需要指出的是,监管部门对于非法集资的认定重实质而非形式,很多集资者为掩藏集资的非法性,用合法交易的外衣包装非法的集资,例如伪造买卖合同,只要资金提出者的行为具有“被动型”特性,这类行为即被认定为非法集资。
对于“面向社会”,监管者通常以被集资者是否为“不特定对象”或当被集资者为特定对象时是否超出人数限制来判定。而关于特定对象的人数,非法集资的监管指导中并未作出明确。而其他法律法规对相似问题的规定,如《信托公司集合资金信托计划管理办法》要求单个信托计划认购的自然人人数不得超过50人,机构人数不受限制;《证券法》对于将“向特定对象发行证券累计超过200人”认定为公开发行证券,须有公募证券的发行资格;可见200人是金融监管中对于特定对象人数的上限,超过此上限证券发行,应当依照《证券法》接受证券监管机构的监管,而依据不同的产品风险等级,监管者可在上限200人之下对不同产品的发行人数作出限制。
在2014年下发的《非法集资的司法解释》中,最高法院对“向亲友或单位人员集资”作出豁免。
3.刑法层面的非法集资
当违反金融监管的要求,向社会公众募集资金达到一定的社会危害性时,即构成刑法层面的非法集资。我国的《刑法》中无“非法集资”罪名,相关行为的刑罚适用“非法吸收公众存款罪”和“集资诈骗罪”。
非法吸收公众存款罪是指违反国家金融管理法规非法吸收公众存款或变相吸收公众存款,扰乱金融秩序的行为。

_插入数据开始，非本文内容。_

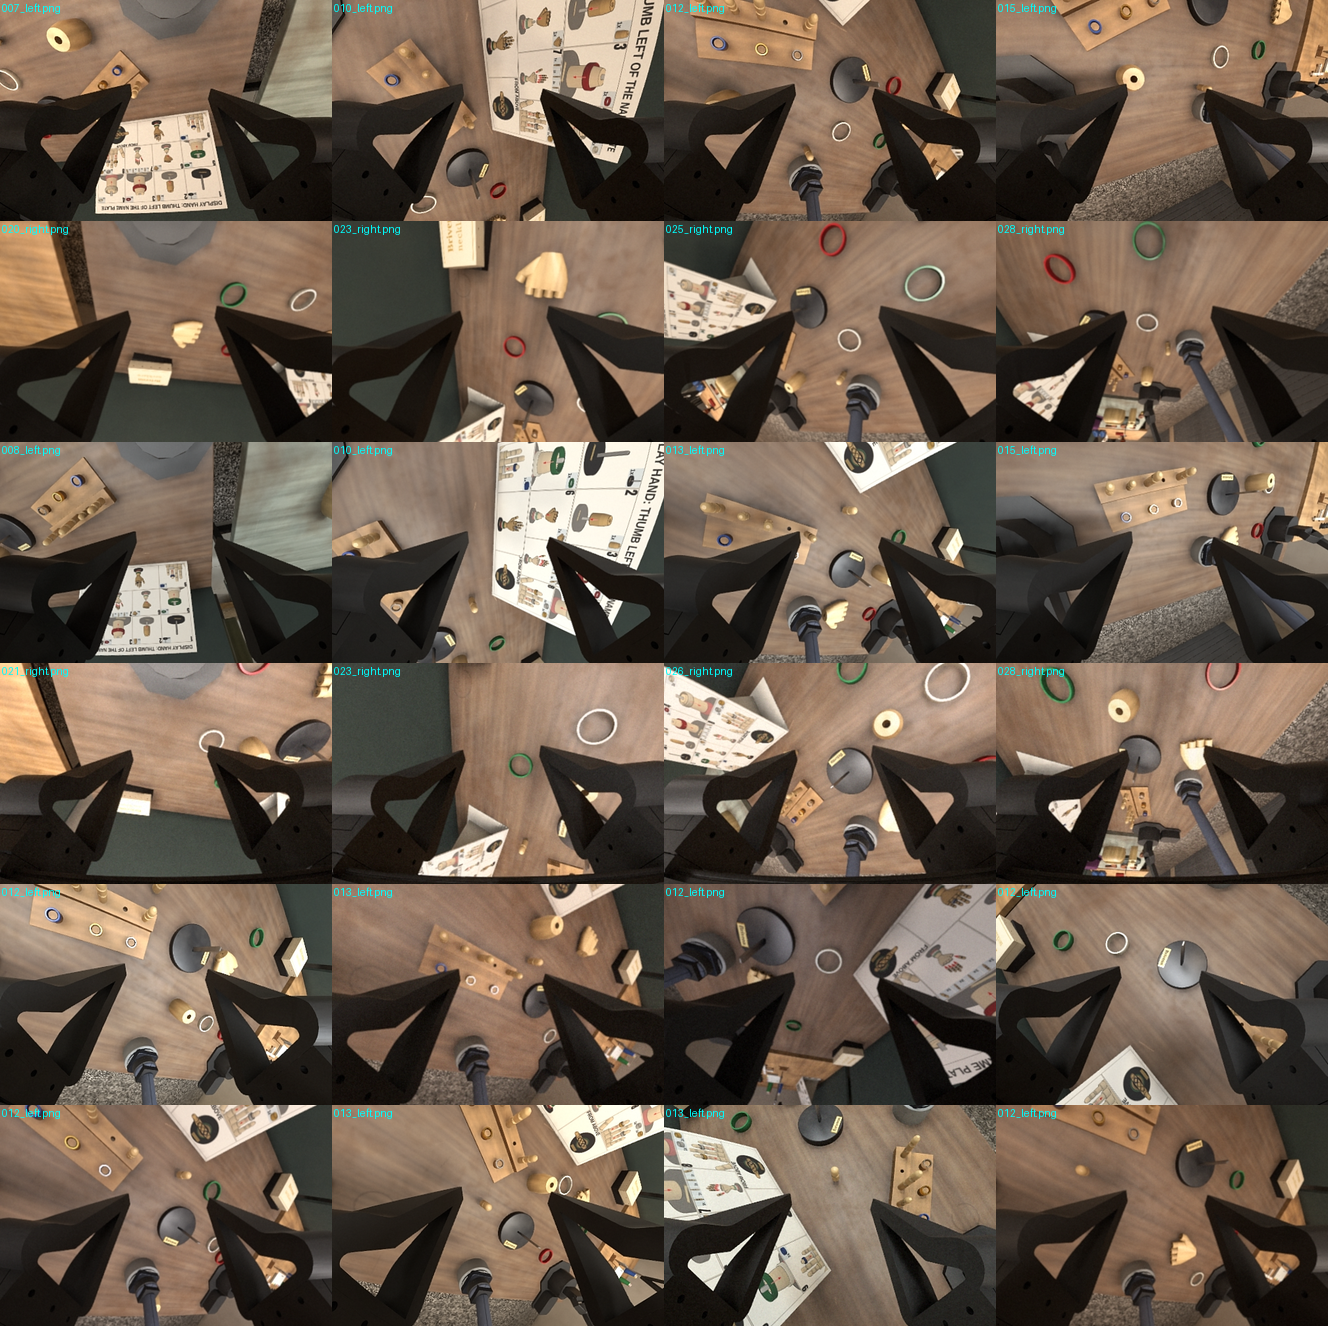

集资诈骗罪是指以非法占有为目的,违反有关金融法律、法规的规定,使用诈骗方法进行非法集资,扰乱国家正常金融秩序,侵犯公私财产所有权,且数额较大的行为。
在2010年出台的《关于审理非法集资刑事案件具体应用法律若干问题的解释》中,最高法院对非法集资的认定依据四个标准:非法性、公开宣传、回报承诺、面向公众。其中“回报承诺”与“面向公众”在实质上与金融监管中的“集资性质”与“面向社会”要素相同,而“非法性”则为集资活动违反相关金融监管法规,“公开宣传”的目的在于“面向社会”,但向公众进行宣传广告的行为使得集资更具社会危害力。
(二)互联网下集资的新特性
互联网与金融的结合,从广度和深度上加深了集资对日常经济管理的影响。互联网技术以面广和迅速为特点,迅速拓宽和提高了集资活动的广度和速度,集资者能在更短的时间从更广的空间获得资金;同时,在互联网纷繁的表象之下,集资的形式也五花八门,增加了监管者对其识别的难度。
1.地域广、人数多
金融,即资金的融通,通俗讲就是“钱在路上”,这在集资活动中体现最为明显:资金从各方出资人的账户流向集资人账户。在遭遇互联网技术之前,集资活动地域性明显,通常在熟人社会中发生。互联网的虚拟性打破了物理的地域限制,集资活动可以在全国甚至全世界范围内进行。
2.速度快
借助互联网的信息高速传输,集资者只需登录网络平台发布资金需求,省去了集资信息的口口相传的时间。传统的集资活动的时间线给人“过程”感,而依托互联网的集资活动过程浓缩成了出资人的“鼠标一点”。
3.产品纷繁
传统集资模式依托于熟人社会进行,集资者与出资人生活背景相同,集资用途和模式相对单纯。互联网的出现打通了整个人类社会,把世界的多样性体现得淋漓尽致。依托互联网技术,集资的用途和模式变得五花八门,甚至让出资人和监管者难以在集资的合法性和非法性之间对一项交易进行准确定位。
(三)P2P平台天然具有非法集资性质
考虑到行政监管较刑法有更为普遍的适用性,本书所分析的非法集资皆采用金融监管层面的认定标准,即具有“集资性质”和“面向社会”两个要素。按照上文对这两个要素的分析,P2P平台天然具有非法集资性质。